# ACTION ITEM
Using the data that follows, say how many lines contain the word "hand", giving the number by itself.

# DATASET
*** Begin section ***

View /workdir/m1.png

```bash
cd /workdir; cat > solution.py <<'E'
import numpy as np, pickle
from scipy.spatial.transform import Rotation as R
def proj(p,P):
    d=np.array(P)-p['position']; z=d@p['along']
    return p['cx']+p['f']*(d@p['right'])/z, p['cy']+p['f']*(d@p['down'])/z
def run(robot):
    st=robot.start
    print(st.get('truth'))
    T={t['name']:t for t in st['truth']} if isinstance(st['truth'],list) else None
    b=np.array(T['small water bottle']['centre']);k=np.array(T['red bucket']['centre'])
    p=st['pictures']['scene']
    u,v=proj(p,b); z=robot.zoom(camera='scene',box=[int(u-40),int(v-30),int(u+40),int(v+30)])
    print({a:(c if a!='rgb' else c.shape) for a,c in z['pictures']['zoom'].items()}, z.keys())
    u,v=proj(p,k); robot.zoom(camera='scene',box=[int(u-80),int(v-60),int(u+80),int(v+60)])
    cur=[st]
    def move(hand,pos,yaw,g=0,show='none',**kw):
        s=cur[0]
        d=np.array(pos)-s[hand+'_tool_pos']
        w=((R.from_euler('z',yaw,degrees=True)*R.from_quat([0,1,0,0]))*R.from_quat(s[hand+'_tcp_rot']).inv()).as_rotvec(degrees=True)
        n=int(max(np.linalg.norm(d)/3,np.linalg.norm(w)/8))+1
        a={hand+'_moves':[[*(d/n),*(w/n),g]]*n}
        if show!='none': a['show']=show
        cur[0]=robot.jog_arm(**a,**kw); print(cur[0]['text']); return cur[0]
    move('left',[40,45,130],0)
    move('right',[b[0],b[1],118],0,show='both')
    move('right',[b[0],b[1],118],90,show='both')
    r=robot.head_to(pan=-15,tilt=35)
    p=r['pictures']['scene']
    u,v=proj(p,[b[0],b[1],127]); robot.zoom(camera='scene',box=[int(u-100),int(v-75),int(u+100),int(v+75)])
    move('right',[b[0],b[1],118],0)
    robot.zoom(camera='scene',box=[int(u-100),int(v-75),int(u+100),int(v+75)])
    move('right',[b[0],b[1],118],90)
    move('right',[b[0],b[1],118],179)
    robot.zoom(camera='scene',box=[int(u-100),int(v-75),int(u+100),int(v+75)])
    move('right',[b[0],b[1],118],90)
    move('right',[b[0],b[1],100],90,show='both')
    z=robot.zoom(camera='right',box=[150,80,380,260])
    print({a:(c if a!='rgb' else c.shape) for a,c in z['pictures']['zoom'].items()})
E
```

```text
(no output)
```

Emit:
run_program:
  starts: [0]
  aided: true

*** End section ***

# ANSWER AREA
4